Kickstarting a series of monthly screenings in the White Gallery, Rosalind Nashashibi’s Hreash House 2004 is an intimate portrayal of an extended family in Nazareth, Israel. Shot over 24-hours during a period of political and social turmoil, the camera’s focus on the mundane aspects of the family’s everyday life invites us into their world of enclosure and confinement, prompting us to consider the ways we interact with our environment as well as with each other.

In the Lyons Gallery, the earliest video is displayed alongside more recent acquisitions. Leeds Art Gallery was the first UK public gallery to acquire Suzanne Lacy’s work and her pioneering video Whisper, The Waves, The Wind (1983-84) was the first moving image work to enter its collection. Calling attention to participation, memory and ageism, it documents a performance involving 154 women over the age of 65 who were invited to talk simply and honestly about their lives.

Martine Syms’ two-channel video A Pilot for a Show About Nowhere 2015 juxtaposes found footage from the internet, film and television to investigate the relationship between media, identity and representation. Blending YouTube clips of old and current television shows, it draws attention to the consumption of images that erase or make invisible black bodies, voices and narratives.

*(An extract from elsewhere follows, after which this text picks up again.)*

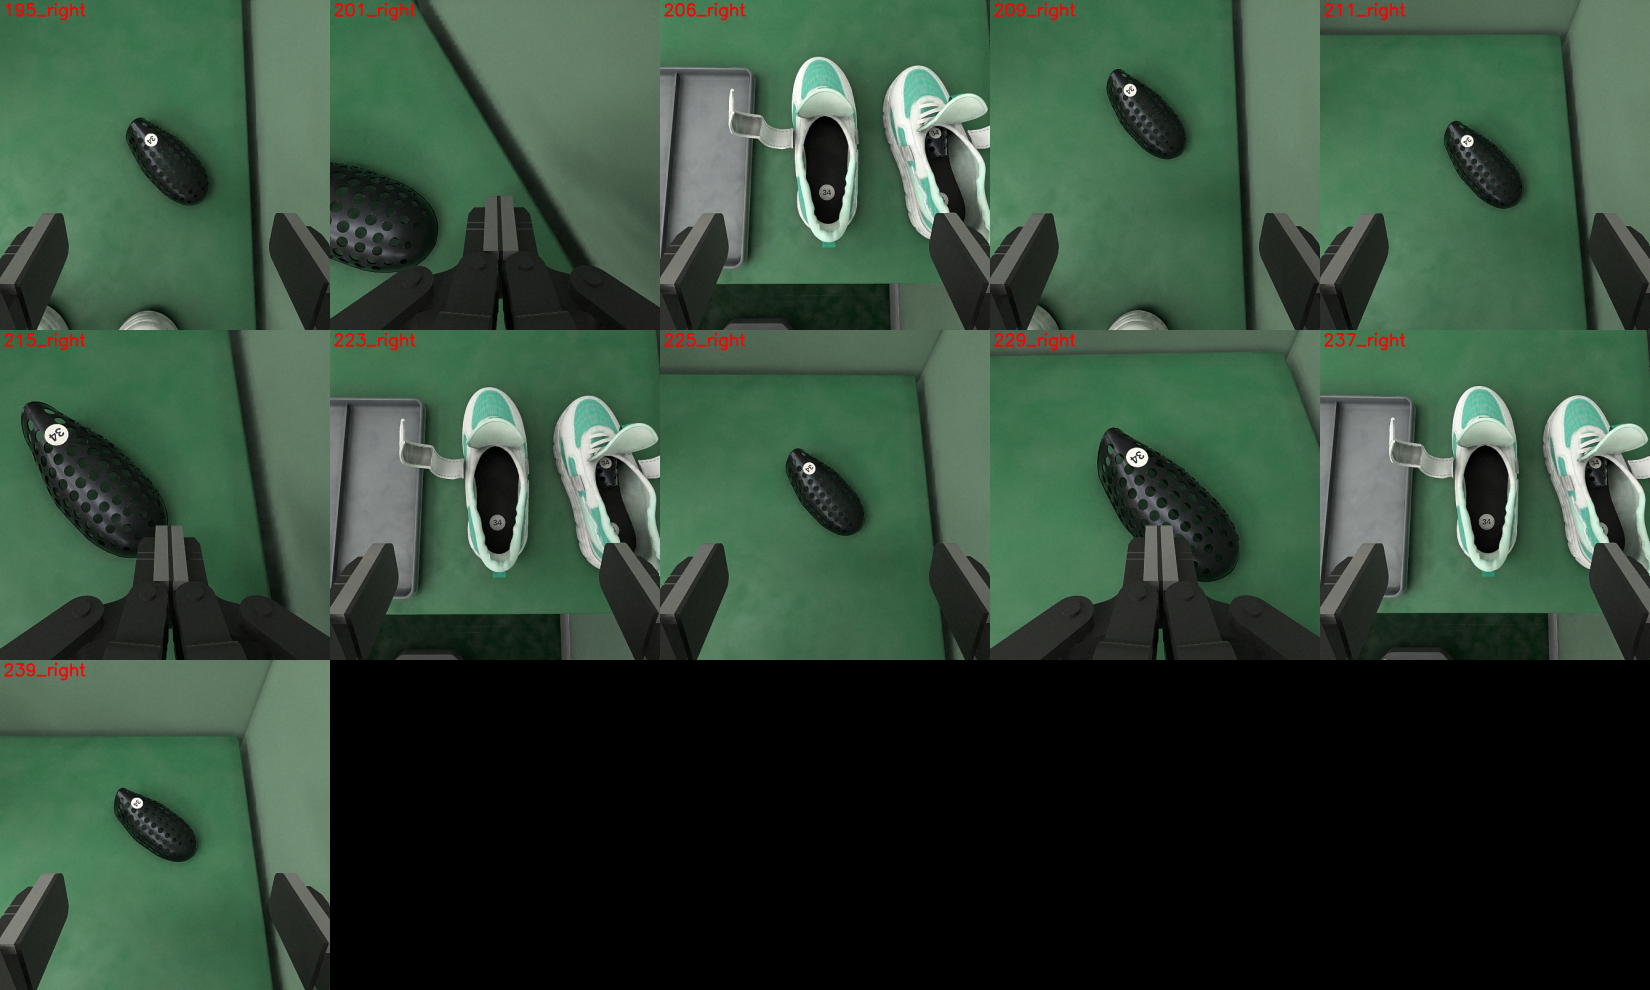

Radical Reel culminates with Harold Offeh’s Reading the Realness (2020 – ongoing), the gallery’s most recent acquisition made possible by the Contemporary Art Society’s Rapid Response Fund. Featuring members of Leeds Art Gallery’s Youth Collective and its forum for older communities Meet and Make, Reading the Realness re-enacts panel discussions from popular television and radio chat shows to explore contemporary media debates and how we can better understand ourselves and each other.